Just over a year ago, OpenAI, an artificial intelligence company based in San Francisco, amazed the world by demonstrating a significant advancement in computer-generated natural-language sentences. Not only could the computers complete sentences and answer questions, but they could also generate lengthy passages of text that closely resembled human writing.
The latest work from the OpenAI team, known as GPT-3, indicates the evolution of their thinking. This new creation, developed by some of the same authors as the previous version, including Alec Radford and Ilya Sutskever, along with collaborators from Johns Hopkins University, boasts additional features and improvements.
GPT-3 is now an immensely powerful language model, capable of digesting and analyzing two orders of magnitude more text compared to its predecessor.
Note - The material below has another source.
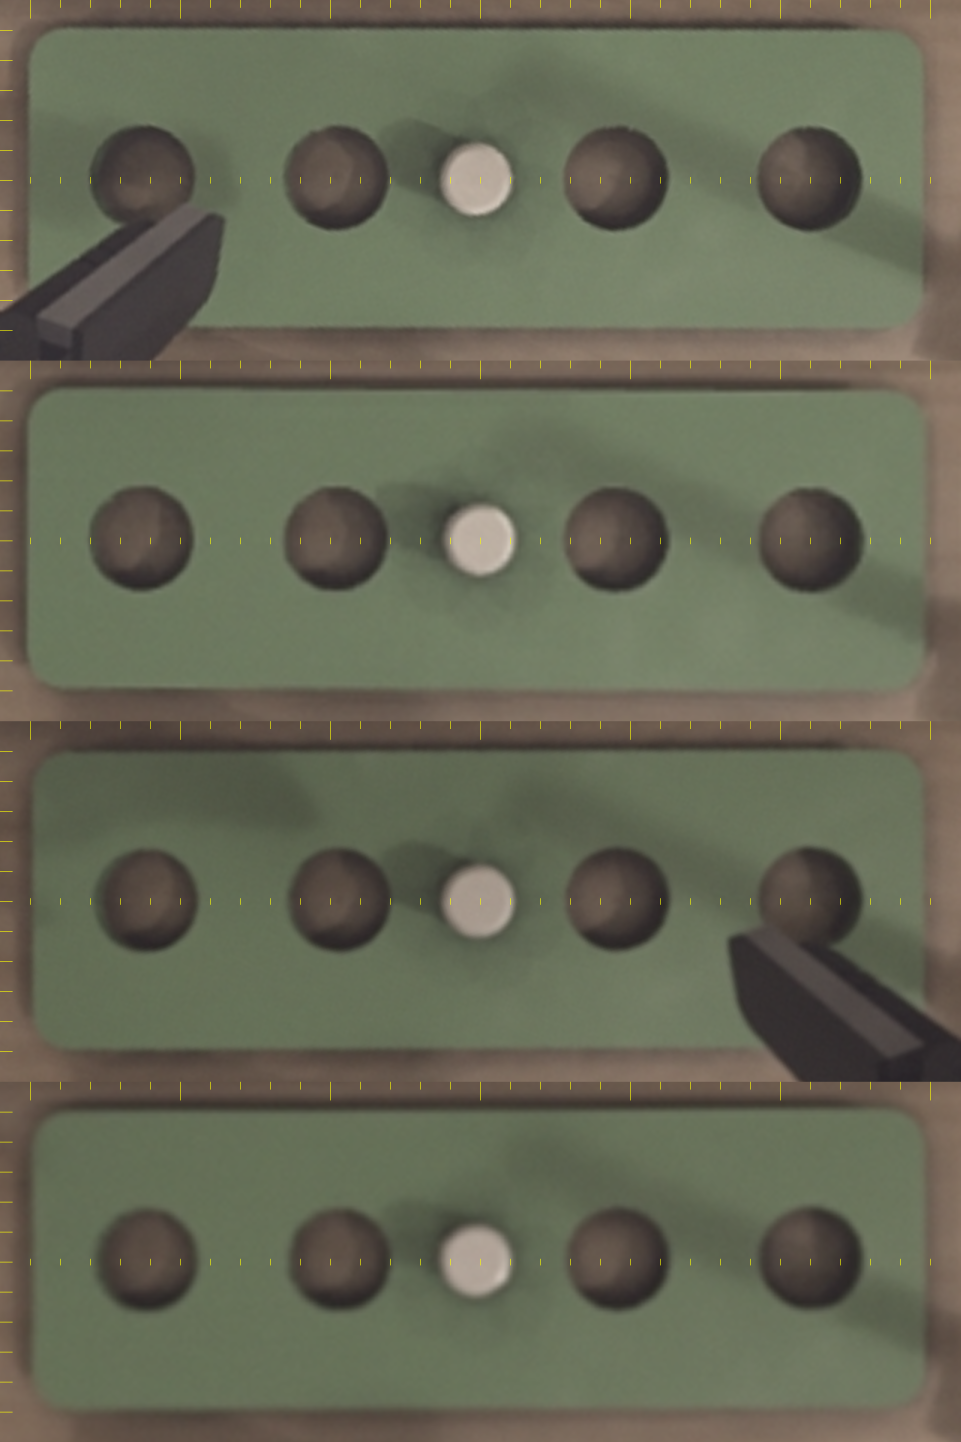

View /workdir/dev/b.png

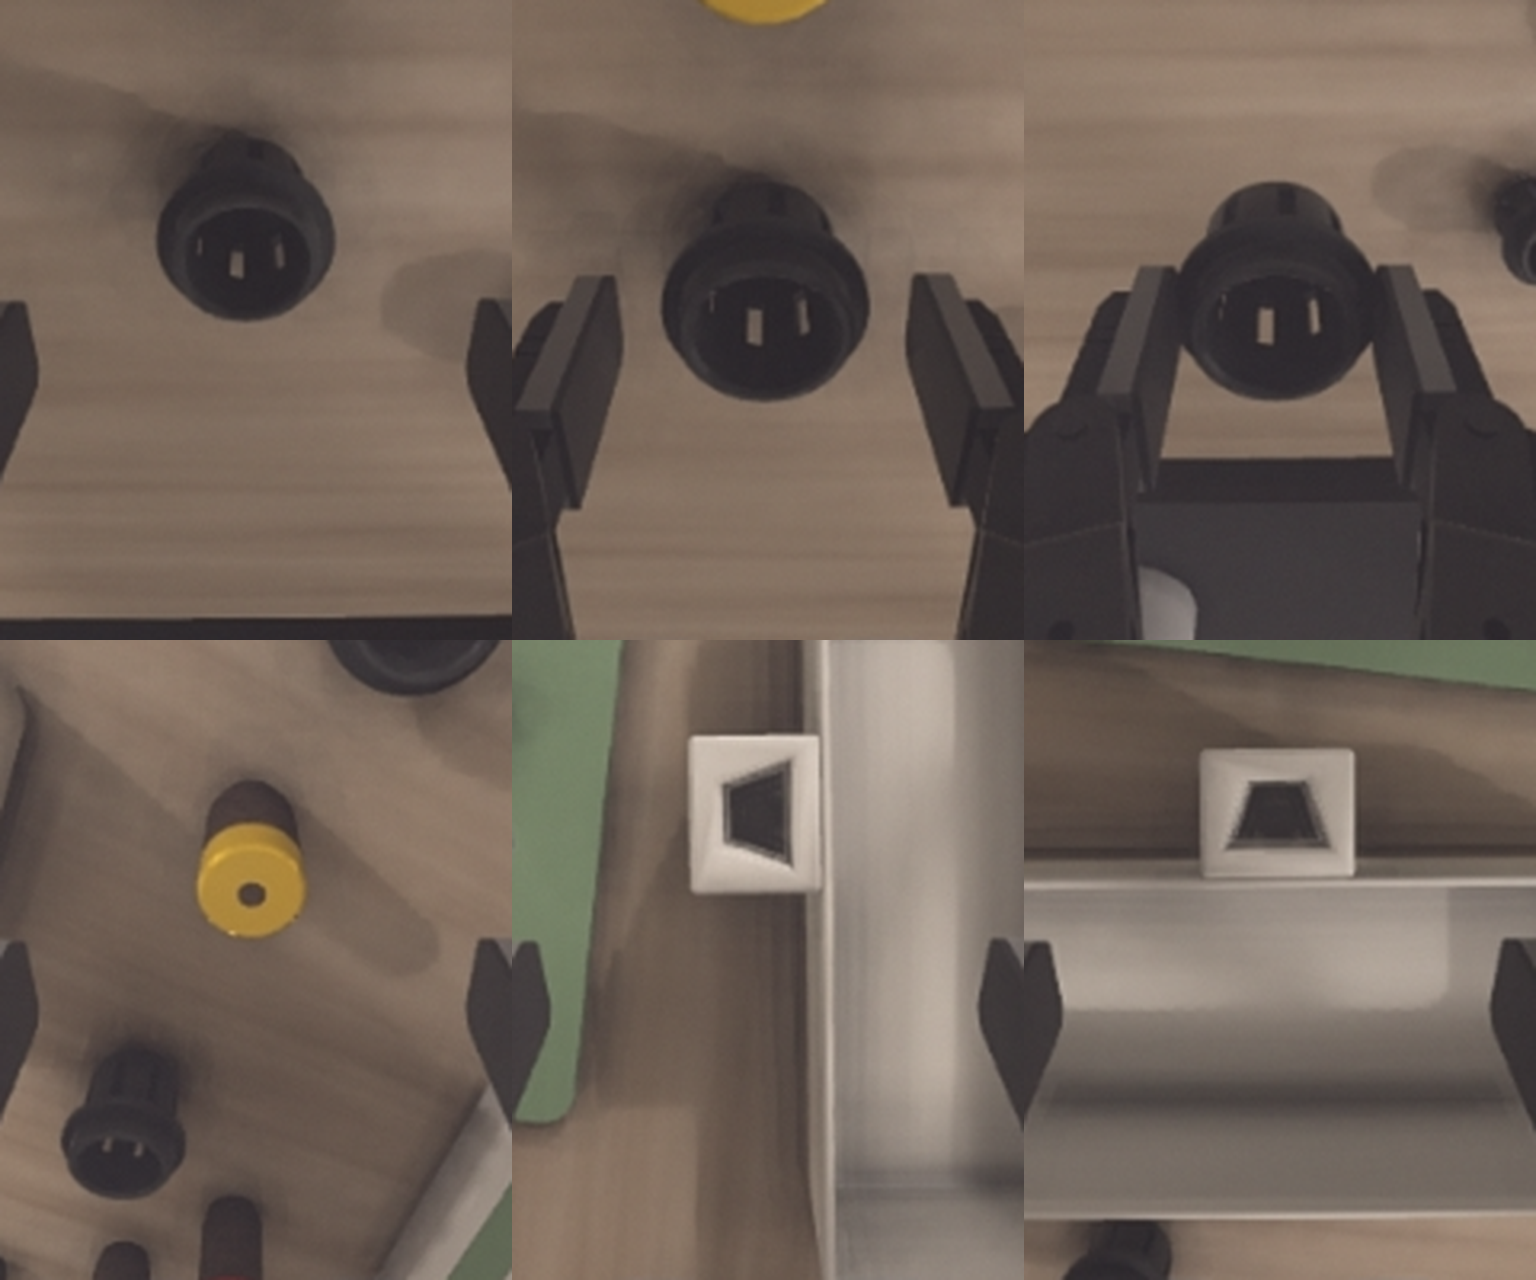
While the focus has been on scaling up the power of language models, the OpenAI team acknowledges that there may be limits to this approach. Merely increasing the model's computational capabilities and feeding it more text may not guarantee better results. This recognition is a notable admission within a paper that primarily celebrates the achievement of utilizing more computing power to address problems.
To fully appreciate the significance of the authors' conclusion, it is necessary to understand the context. OpenAI's language model research has followed a steady progression, with each iteration becoming more successful as the technology grew in size.
The original GPT and its successor, GPT-2, were adaptations of a model called the Transformer, which was initially developed by Google in 2017. The Transformer employed attention mechanisms to calculate the probability of word appearance based on surrounding words. OpenAI drew attention when it decided against releasing the source code for the largest version of GPT-2, citing concerns about potential misuse and dissemination of fake news.
The new paper takes GPT to the next level by further increasing its size. The largest version of GPT-2 consisted of 1.5 billion parameters, while GPT-3 boasts a staggering 175 billion parameters. Parameters in a neural network control the weighting of data, giving prominence to certain aspects and shaping the network's learned perspective.
Increased parameter weights have consistently produced impressive benchmark results for the GPT family of programs, as well as other Transformer derivatives like Google's BERT. Despite criticism suggesting that these language models lack a deep understanding of language, their exceptional performance on tests remains significant.
GPT-3 represents quantitative progress, leveraging the massive Common Crawl dataset, which comprises nearly a trillion words scraped from the web, for training. With 175 billion parameters, GPT-3 achieves what the authors refer to as "meta-learning." This means that the GPT neural network can perform tasks such as sentence completion without requiring specific re-training. Given an example of an incomplete sentence and its completed counterpart, GPT-3 can effectively complete any given incomplete sentence.
GPT-3's ability to achieve this level of performance with a single prompt surpasses that of fine-tuned Transformer versions tailored to specific tasks. Thus, GPT-3 demonstrates the triumph of overarching generality. By exposing it to an extensive body of text, its parameter weights become ideal, enabling it to perform remarkably well across various specific tasks without further development.
However, the conclusion of the new paper reveals some shortcomings. Despite notable improvements compared to GPT-2, GPT-3 still exhibits weaknesses. For instance, it struggles to achieve significant accuracy in Adversarial NLI, a test that assesses a program's ability to determine the relationship between two sentences. The authors acknowledge that GPT-3's performance in such tasks is only slightly better than chance, and they are uncertain as to why these limitations persist despite the increased computational power.
Consequently, the authors propose that the current approach of predicting language outcomes may be flawed. They suggest that language systems, like virtual assistants, should focus less on making predictions and instead prioritize goal-directed actions. How they plan to pursue this new direction remains a topic for future exploration.
Despite the realization that bigger might not always be better, the improved performance of GPT-3 across multiple tasks is likely to fuel the desire for even larger neural networks. With 175 billion parameters, GPT-3 currently rules as the largest neural network. However, the machine learning community is already envisioning future networks with over one trillion parameters, as demonstrated in a presentation by AI chip company Tenstorrent in April.
For now, bigger and bigger language models will continue to represent the cutting edge in machine learning.